On s’en aperçoit notamment lors des fêtes de mariage, dans des complexes touristiques privés ou sur des « plages familiales » où l’on est connu, et reconnu par les commerçants qui vous rappellent « votre dette historique ». Bénéficiant d’une certaine aisance, les jeunes de France profitent de cette revalorisation tout en subissant parfois un mépris de classe de la part d’Algériens mieux dotés ; pour leur part, les plus aisés combinent les vacances familiales avec un tourisme culturel et la découverte d’autres régions du pays.

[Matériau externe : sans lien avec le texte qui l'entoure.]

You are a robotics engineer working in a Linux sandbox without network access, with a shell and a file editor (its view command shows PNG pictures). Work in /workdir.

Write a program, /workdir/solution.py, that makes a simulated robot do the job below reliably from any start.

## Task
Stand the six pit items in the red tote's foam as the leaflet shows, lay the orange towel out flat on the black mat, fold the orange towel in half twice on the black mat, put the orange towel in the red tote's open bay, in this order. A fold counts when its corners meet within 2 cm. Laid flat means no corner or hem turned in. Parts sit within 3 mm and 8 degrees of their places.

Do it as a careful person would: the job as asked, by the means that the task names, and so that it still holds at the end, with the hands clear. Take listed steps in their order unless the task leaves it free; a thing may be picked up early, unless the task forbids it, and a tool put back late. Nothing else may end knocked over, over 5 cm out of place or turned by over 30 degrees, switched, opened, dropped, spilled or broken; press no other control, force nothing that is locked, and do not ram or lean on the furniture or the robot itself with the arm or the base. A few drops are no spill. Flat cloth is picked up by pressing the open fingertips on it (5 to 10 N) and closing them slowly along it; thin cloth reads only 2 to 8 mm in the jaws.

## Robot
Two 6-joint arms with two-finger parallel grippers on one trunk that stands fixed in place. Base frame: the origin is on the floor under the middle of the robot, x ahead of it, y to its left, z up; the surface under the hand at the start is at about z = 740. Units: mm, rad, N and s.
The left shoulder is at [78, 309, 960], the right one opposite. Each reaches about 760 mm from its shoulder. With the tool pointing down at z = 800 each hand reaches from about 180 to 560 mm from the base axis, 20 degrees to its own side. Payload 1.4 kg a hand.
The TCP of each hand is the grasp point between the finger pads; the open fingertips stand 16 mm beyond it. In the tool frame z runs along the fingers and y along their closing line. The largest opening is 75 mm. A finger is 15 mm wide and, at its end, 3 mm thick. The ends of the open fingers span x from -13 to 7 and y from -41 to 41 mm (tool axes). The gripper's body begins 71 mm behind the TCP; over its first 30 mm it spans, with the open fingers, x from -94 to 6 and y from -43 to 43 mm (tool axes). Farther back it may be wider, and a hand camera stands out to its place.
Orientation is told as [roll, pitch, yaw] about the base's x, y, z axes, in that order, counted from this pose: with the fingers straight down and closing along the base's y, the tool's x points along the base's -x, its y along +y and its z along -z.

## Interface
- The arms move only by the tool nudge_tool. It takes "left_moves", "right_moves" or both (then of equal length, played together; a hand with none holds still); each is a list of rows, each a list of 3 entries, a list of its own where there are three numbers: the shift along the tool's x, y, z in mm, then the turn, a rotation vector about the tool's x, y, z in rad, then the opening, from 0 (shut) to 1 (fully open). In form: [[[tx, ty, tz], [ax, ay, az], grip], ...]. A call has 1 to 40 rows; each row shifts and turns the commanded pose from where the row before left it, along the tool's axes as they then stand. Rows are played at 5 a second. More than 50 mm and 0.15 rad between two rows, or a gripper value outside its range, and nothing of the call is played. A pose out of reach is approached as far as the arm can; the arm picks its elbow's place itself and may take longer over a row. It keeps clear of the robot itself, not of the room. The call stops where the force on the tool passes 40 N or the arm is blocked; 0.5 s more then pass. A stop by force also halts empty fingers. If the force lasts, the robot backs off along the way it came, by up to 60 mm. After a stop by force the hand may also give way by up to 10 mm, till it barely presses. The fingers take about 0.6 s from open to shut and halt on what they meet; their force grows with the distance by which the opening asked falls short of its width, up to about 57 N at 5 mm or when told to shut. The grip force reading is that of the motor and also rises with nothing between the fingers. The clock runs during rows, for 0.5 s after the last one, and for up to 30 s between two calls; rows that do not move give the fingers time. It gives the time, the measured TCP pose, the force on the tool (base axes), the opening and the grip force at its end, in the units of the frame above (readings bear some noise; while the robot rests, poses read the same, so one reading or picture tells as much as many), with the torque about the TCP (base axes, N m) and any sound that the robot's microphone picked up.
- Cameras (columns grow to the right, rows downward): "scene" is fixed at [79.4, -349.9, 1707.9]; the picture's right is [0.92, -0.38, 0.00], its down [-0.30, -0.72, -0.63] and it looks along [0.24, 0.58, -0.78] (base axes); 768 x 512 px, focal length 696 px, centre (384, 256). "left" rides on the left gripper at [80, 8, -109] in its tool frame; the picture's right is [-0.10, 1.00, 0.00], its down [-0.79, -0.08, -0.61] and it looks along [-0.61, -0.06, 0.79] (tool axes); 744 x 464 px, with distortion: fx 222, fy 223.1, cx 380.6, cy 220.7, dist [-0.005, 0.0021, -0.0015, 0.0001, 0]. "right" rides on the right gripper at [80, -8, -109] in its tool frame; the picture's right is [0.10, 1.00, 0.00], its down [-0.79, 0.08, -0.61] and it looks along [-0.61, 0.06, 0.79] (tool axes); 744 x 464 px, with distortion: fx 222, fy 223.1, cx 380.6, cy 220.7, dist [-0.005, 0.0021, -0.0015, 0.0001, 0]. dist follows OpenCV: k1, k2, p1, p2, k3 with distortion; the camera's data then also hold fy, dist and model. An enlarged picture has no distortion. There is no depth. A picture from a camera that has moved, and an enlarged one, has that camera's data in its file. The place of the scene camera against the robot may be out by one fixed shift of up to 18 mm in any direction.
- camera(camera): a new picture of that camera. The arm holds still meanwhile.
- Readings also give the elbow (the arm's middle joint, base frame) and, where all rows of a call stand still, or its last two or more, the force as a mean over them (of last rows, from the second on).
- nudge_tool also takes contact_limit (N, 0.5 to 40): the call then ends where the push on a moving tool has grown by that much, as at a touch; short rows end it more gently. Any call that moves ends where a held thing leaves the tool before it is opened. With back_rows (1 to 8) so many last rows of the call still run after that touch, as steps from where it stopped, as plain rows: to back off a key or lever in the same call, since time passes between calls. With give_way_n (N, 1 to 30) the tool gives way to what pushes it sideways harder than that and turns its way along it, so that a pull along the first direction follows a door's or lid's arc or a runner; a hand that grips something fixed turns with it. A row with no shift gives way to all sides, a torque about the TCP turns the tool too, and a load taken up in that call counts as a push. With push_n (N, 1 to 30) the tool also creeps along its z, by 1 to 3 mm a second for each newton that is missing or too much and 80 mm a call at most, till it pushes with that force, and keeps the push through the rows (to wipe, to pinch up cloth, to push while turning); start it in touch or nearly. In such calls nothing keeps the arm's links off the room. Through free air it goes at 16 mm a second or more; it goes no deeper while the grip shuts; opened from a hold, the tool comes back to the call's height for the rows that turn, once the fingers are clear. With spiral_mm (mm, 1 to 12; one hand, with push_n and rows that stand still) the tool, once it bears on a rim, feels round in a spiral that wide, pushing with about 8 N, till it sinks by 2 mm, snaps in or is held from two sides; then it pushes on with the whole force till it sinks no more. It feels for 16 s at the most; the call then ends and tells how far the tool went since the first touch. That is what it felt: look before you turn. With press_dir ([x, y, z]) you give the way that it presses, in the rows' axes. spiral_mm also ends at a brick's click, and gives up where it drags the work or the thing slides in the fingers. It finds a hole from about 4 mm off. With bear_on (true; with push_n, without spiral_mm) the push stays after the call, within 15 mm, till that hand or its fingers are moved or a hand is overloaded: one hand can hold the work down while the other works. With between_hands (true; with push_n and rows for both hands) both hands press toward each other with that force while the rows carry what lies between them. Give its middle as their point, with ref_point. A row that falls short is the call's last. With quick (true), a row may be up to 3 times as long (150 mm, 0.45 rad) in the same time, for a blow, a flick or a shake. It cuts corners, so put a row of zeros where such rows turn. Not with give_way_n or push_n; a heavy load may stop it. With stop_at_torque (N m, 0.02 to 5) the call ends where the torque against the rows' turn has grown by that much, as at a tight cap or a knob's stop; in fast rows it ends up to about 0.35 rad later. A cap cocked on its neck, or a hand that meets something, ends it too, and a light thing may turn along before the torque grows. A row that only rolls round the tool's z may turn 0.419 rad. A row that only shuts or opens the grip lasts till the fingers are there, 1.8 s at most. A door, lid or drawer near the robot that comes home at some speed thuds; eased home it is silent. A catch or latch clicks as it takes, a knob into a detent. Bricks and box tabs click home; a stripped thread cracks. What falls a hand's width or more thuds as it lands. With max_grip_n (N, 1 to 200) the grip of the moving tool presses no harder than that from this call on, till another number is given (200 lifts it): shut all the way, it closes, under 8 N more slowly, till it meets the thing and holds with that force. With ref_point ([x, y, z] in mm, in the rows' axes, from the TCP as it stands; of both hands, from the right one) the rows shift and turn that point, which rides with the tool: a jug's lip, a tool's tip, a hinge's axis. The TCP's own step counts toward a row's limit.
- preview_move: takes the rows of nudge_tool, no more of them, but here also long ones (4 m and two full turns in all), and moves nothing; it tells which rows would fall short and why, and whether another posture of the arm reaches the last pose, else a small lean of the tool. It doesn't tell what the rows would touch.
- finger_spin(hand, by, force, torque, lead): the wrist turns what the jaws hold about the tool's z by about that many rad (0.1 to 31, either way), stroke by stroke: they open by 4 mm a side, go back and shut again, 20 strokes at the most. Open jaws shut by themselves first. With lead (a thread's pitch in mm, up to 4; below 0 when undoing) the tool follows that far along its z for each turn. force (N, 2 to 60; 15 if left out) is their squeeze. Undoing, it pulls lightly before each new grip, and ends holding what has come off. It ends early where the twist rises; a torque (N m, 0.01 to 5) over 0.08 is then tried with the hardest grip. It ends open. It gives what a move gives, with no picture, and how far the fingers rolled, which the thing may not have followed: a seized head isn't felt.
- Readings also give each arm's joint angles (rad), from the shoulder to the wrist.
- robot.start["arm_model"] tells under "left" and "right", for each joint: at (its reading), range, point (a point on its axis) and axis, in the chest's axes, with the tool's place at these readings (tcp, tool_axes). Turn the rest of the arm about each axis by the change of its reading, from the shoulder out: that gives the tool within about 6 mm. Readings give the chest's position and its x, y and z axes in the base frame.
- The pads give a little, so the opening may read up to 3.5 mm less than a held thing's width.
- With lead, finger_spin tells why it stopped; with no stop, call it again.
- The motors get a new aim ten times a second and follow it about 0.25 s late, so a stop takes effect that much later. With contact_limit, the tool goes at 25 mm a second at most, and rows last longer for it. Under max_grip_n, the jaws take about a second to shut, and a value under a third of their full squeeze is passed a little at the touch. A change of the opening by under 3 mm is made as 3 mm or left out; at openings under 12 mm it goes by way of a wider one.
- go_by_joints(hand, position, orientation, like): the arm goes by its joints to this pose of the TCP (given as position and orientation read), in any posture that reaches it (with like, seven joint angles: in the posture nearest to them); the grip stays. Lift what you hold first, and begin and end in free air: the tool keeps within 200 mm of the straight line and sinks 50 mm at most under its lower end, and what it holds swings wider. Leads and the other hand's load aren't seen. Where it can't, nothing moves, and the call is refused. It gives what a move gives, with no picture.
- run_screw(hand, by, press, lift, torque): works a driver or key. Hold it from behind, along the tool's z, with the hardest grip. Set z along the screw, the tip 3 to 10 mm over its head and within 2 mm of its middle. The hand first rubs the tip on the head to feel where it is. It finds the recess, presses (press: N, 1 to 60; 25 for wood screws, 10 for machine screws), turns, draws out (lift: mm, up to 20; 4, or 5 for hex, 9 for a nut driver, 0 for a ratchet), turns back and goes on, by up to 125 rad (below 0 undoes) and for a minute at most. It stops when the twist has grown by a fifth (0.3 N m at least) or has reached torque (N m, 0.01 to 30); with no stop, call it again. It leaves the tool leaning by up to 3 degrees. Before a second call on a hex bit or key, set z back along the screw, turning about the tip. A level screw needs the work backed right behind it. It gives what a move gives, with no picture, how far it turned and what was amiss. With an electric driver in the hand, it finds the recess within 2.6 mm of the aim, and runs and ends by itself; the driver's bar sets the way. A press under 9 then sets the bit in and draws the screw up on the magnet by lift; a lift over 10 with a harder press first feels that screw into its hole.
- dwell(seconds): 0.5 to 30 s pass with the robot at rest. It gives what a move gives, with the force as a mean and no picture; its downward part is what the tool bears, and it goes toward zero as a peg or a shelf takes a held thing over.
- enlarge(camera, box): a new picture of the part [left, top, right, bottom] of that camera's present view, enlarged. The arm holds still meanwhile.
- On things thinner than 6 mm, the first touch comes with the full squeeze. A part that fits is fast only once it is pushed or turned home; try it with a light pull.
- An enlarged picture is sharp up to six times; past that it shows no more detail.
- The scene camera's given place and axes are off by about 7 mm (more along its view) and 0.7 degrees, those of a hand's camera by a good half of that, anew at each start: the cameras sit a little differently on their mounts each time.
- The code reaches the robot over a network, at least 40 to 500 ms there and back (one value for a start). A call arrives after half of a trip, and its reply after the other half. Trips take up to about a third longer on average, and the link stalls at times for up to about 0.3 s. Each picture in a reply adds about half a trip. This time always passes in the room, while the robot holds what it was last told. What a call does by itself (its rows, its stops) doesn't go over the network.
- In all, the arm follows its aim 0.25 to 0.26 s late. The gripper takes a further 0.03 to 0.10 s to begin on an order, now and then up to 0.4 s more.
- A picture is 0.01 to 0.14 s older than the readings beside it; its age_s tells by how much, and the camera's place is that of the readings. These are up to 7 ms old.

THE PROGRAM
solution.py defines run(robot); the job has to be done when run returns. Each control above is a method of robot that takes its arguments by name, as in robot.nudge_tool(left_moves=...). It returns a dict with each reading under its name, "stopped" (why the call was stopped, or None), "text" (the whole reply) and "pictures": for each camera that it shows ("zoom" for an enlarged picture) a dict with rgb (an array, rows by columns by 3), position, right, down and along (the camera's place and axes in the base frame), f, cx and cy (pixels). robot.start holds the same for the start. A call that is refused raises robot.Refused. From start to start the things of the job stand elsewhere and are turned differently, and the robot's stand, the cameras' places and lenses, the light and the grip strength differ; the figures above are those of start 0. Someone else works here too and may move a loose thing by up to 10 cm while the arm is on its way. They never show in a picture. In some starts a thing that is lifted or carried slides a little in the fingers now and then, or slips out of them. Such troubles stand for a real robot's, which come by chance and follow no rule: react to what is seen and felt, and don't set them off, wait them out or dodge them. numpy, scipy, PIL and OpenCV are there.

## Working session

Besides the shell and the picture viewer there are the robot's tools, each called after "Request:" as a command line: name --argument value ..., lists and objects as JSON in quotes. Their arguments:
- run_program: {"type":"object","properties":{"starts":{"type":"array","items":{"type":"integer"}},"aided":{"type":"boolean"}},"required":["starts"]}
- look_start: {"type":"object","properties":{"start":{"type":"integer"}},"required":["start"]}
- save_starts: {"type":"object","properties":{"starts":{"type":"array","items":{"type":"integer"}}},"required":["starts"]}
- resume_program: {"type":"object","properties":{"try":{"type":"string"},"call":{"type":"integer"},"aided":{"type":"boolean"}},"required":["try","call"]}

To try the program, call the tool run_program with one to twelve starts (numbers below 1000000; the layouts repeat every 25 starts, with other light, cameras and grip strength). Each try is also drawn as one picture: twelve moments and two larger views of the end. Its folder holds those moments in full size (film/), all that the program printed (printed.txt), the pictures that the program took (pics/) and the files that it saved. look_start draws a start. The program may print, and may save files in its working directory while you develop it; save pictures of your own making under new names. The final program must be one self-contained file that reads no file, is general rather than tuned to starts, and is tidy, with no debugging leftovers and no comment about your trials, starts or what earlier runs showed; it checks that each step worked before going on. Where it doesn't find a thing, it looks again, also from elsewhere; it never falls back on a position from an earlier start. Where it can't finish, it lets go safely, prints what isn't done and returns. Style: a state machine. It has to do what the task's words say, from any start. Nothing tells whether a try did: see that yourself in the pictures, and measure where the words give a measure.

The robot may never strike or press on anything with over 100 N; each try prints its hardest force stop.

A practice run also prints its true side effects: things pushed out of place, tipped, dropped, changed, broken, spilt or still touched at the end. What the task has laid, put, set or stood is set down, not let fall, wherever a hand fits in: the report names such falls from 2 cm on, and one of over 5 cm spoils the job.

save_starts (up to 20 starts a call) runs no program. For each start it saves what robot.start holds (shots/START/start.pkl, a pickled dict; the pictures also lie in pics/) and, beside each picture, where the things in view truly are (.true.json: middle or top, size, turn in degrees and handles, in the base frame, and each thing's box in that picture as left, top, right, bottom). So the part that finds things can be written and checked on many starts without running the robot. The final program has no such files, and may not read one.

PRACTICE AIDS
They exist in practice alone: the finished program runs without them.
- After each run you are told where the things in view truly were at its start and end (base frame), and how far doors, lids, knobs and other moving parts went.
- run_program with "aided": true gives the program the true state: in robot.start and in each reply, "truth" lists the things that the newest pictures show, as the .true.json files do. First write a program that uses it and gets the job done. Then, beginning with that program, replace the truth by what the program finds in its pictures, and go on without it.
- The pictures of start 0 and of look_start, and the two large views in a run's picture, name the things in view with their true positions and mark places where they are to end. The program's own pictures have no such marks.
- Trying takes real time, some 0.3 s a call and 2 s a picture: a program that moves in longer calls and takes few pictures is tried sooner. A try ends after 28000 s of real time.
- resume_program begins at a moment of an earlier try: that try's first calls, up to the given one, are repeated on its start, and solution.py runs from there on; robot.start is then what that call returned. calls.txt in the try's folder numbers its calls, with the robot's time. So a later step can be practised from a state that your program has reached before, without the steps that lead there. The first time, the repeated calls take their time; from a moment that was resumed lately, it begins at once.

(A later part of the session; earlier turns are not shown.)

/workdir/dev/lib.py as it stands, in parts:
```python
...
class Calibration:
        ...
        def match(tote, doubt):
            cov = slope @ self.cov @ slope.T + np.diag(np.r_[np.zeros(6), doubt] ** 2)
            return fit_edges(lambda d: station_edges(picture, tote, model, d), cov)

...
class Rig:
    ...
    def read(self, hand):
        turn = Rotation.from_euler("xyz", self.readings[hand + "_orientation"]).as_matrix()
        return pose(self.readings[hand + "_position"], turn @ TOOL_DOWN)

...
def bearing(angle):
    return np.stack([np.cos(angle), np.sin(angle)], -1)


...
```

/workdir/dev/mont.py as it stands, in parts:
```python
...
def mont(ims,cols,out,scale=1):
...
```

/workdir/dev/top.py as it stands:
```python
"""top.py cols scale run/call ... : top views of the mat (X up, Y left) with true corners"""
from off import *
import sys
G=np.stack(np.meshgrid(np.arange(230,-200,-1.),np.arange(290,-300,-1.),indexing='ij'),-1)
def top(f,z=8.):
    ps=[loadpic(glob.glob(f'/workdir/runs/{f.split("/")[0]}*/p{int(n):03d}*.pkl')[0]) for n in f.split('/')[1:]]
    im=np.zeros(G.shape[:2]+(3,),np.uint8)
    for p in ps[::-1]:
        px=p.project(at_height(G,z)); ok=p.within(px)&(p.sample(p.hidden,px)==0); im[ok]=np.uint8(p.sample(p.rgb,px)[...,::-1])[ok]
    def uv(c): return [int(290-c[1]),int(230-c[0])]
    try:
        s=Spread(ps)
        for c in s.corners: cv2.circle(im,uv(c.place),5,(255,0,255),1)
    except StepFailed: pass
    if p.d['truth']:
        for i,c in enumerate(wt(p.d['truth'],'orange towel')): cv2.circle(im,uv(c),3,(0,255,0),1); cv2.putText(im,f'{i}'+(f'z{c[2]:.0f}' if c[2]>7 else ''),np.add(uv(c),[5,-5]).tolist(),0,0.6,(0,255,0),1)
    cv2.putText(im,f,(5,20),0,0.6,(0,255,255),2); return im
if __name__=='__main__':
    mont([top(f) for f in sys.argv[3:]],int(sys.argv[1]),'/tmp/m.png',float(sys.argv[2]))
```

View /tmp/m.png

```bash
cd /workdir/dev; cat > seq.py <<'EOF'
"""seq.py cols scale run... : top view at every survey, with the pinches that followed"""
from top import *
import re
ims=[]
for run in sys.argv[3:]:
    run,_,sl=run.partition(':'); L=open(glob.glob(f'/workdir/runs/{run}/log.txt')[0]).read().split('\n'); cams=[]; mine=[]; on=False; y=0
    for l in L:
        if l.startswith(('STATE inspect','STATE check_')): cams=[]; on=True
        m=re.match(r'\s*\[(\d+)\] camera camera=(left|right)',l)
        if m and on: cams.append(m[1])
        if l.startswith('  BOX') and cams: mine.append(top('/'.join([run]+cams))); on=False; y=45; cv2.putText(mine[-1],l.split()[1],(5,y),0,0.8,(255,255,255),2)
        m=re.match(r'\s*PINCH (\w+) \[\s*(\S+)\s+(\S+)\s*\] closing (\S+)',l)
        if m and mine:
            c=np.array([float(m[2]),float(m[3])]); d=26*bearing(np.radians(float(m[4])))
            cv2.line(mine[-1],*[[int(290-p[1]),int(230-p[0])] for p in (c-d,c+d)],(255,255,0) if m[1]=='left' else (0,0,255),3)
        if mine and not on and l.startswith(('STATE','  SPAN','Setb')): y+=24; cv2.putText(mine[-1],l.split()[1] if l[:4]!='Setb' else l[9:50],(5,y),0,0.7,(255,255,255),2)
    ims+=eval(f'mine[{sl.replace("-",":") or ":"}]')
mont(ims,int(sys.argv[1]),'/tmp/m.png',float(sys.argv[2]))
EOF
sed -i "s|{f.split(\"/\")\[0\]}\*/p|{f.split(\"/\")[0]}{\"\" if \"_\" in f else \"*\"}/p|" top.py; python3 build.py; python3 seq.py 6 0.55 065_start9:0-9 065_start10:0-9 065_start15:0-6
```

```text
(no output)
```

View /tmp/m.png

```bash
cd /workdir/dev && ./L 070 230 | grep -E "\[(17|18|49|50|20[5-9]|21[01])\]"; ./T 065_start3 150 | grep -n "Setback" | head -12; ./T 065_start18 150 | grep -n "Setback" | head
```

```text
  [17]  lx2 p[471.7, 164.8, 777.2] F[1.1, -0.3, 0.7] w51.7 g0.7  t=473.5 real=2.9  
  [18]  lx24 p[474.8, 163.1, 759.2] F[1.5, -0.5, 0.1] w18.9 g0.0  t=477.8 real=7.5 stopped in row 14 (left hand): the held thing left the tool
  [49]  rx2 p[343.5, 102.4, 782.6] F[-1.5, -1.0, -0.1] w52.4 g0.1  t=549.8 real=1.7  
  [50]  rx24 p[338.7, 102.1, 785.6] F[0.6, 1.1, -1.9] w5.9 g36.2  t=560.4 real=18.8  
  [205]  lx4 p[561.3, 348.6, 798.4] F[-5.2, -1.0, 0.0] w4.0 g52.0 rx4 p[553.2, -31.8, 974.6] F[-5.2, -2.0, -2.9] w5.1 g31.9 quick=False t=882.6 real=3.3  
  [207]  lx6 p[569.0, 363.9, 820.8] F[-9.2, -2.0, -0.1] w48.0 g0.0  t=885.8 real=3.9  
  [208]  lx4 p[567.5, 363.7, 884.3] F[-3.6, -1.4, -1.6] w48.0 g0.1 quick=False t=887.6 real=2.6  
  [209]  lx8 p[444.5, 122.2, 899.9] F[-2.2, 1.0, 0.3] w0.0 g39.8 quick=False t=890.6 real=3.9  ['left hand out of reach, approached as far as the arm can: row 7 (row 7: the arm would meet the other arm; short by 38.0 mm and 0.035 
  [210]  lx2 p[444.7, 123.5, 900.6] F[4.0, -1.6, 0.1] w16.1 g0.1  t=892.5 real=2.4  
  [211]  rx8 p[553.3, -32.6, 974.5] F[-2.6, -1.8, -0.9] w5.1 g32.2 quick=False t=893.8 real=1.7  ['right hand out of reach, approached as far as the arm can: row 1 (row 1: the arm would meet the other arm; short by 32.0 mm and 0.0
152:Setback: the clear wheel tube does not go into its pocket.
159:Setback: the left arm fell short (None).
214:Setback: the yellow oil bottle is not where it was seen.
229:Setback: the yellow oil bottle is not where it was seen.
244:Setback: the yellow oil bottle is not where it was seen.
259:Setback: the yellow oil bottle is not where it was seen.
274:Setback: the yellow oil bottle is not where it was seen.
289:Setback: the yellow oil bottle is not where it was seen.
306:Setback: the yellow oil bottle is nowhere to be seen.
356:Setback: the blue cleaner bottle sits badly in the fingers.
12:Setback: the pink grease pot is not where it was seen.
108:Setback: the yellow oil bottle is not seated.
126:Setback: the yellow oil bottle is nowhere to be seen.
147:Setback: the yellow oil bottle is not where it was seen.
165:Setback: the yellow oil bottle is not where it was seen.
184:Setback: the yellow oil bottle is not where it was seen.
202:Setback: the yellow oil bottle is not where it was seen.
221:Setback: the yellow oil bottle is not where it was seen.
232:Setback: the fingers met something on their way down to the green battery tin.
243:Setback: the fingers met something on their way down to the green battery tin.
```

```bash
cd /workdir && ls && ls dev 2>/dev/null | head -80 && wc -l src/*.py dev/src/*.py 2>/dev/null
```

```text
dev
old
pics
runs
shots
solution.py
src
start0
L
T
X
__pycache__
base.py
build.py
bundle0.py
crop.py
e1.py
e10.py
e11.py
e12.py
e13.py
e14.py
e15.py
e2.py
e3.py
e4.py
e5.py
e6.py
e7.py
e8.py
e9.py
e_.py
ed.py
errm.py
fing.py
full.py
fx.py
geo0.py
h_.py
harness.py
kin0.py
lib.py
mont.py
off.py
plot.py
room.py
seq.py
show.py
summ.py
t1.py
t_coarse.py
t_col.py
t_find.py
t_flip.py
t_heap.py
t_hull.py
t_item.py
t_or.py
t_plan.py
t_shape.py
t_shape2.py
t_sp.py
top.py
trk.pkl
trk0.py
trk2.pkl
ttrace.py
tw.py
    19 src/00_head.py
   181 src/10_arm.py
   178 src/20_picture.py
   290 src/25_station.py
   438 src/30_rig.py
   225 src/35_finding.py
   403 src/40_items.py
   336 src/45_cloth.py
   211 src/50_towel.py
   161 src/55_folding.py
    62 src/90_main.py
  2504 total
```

La parenthèse enchantée du retour au bled peut tourner au cauchemar pour les « sans possession » : c’est la maison de famille qui fait partage.
À cheval entre la France et l’Algérie, entre parentèle et parenté, entre héritage et statut social, le livre de Jennifer Bidet nous fait sentir toute la douleur qui circule chaque été pour équilibrer les pneus de la dépendance, des échanges réciproques et de la liberté. Il nous rappelle combien les dépendances affectives s’ancrent dans une histoire sociale tout autant que dans un solide glacis familial, des liens souterrains si difficiles d’accès lorsqu’on cherche à comprendre les inscriptions intimes et historiques des individus.